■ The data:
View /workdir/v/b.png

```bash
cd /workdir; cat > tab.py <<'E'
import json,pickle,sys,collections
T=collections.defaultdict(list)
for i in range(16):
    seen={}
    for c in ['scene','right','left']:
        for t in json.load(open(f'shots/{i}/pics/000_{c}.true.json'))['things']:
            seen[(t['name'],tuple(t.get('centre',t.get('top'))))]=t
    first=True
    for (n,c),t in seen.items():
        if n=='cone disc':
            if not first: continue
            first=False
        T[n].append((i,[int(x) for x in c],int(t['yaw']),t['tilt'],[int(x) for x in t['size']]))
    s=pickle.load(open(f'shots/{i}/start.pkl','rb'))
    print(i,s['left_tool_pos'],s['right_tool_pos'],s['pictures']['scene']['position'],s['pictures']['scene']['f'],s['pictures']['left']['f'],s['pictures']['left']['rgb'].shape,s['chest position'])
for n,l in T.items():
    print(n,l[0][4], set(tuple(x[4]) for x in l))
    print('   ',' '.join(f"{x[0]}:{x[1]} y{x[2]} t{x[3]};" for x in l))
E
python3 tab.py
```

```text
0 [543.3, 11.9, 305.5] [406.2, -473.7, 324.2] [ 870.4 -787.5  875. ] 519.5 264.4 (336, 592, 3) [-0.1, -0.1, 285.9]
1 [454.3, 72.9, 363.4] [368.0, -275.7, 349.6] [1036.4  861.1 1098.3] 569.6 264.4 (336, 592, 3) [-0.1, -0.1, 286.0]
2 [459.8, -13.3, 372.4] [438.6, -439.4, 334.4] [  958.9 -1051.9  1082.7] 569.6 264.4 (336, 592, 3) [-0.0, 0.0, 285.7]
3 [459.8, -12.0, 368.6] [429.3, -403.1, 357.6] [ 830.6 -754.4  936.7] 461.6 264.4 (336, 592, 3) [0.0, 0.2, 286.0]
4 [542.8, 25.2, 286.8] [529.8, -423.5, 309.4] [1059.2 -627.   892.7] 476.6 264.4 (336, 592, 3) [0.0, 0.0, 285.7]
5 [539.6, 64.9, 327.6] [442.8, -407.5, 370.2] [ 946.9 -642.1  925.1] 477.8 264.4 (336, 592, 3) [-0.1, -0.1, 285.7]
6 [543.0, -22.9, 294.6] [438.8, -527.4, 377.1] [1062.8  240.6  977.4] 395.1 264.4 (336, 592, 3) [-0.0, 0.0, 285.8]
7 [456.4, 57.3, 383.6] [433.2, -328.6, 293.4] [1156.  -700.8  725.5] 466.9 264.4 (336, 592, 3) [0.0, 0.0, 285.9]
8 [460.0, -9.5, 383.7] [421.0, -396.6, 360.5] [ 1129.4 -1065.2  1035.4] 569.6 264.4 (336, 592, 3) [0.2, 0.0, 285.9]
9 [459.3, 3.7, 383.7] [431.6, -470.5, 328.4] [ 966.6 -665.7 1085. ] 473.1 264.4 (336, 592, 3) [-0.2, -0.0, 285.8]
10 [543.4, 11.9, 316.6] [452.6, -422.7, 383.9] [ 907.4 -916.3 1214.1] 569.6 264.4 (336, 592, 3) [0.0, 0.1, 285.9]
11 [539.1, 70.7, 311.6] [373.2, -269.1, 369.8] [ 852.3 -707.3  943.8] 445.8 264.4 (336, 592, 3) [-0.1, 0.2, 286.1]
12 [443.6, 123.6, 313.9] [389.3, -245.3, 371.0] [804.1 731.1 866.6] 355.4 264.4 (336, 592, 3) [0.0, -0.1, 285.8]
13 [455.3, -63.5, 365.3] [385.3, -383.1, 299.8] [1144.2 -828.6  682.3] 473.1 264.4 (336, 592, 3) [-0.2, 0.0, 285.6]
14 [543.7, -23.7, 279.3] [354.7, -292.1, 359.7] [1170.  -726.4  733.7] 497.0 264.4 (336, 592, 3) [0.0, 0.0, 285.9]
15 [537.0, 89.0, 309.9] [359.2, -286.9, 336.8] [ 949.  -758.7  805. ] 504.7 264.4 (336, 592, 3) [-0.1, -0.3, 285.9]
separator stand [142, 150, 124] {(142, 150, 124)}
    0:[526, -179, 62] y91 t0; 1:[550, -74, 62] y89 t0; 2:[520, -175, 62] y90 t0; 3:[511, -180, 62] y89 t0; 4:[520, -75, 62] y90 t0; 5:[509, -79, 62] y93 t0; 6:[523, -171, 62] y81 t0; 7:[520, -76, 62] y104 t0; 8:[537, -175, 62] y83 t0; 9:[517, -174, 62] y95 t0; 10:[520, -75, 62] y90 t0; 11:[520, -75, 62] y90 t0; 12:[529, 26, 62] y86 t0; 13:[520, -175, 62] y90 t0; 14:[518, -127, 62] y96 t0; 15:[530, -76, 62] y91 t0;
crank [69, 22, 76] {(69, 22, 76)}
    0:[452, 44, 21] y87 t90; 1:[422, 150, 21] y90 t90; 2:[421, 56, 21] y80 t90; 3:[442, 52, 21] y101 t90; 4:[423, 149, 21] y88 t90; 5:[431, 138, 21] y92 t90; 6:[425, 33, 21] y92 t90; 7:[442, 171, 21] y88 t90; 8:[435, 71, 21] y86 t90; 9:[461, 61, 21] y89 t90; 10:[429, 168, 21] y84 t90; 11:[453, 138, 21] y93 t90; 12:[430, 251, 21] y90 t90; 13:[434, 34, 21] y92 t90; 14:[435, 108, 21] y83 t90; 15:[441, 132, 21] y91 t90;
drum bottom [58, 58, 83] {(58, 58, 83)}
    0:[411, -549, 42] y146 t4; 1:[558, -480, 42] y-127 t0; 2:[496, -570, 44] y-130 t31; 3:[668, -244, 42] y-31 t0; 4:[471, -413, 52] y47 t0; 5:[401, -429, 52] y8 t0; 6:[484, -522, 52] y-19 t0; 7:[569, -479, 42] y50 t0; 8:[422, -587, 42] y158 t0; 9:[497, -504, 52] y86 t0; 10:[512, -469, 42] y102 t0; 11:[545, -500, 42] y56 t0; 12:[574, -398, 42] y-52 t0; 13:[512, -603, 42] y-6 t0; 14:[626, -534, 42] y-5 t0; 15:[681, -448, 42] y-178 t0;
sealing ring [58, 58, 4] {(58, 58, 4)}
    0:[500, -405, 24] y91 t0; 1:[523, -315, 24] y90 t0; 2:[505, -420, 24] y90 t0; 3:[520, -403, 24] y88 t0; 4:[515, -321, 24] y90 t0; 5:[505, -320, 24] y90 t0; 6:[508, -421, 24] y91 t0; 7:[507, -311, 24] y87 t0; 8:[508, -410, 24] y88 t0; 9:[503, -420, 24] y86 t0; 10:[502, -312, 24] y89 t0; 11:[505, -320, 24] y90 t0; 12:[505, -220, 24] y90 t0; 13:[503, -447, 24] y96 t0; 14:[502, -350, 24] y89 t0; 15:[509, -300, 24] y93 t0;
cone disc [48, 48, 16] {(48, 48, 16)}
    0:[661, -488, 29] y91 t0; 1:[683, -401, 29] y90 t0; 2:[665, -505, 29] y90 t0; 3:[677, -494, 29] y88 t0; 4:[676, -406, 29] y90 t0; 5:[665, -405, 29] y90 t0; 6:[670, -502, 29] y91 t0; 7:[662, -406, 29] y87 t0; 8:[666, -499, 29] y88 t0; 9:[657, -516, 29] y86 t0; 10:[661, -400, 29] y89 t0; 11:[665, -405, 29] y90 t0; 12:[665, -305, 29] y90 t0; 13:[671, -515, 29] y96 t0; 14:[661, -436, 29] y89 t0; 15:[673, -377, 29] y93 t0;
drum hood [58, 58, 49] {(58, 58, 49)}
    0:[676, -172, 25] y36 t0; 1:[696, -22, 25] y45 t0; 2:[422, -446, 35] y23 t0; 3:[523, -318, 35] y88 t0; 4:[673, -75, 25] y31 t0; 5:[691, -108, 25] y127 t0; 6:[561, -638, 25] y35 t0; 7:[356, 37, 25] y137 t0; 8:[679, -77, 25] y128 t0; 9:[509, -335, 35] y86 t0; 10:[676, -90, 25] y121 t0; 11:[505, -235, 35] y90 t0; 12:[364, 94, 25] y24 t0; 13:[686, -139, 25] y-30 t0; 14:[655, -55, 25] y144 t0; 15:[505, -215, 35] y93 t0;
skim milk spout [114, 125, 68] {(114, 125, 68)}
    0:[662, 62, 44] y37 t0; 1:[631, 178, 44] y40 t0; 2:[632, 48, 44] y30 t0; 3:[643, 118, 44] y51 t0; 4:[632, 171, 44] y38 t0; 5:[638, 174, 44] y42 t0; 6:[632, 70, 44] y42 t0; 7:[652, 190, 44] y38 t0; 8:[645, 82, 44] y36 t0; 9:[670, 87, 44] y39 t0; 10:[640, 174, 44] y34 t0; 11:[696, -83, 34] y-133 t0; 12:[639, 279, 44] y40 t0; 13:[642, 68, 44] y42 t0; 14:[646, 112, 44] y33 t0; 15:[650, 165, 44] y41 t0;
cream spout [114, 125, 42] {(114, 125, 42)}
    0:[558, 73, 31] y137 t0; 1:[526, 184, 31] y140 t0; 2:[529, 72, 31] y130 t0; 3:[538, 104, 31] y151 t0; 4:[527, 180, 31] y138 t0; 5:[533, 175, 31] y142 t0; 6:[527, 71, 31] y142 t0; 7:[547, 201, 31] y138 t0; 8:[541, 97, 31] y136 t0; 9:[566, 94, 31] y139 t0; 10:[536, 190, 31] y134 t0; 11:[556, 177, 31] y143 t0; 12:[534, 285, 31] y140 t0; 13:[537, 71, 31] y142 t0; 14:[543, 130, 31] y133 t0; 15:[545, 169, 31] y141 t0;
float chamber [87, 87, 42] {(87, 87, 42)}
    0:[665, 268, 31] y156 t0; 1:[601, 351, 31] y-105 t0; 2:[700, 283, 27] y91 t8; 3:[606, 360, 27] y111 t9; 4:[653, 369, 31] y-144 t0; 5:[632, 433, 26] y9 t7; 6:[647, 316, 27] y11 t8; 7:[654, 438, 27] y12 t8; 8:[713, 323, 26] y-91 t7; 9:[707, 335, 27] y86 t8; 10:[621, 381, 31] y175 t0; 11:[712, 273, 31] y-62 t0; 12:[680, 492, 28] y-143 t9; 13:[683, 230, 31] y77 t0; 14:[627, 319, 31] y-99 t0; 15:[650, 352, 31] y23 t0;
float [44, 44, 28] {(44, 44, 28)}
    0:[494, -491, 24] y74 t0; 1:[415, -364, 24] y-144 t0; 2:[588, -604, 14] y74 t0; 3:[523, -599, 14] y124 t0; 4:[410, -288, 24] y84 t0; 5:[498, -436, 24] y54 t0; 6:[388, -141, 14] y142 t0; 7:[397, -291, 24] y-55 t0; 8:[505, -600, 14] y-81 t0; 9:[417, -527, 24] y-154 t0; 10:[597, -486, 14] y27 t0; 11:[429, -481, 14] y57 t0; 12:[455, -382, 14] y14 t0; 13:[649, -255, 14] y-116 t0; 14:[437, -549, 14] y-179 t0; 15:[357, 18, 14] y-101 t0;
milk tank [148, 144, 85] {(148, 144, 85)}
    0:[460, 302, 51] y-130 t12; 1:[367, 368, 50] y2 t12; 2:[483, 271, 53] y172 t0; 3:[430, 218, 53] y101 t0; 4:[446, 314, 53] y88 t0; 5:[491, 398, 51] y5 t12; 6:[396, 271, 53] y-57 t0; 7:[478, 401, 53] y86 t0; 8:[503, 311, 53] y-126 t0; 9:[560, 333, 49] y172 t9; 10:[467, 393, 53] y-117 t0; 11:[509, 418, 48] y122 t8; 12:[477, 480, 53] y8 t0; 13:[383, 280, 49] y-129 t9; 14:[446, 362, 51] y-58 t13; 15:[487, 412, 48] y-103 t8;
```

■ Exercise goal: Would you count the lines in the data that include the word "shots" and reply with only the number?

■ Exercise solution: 2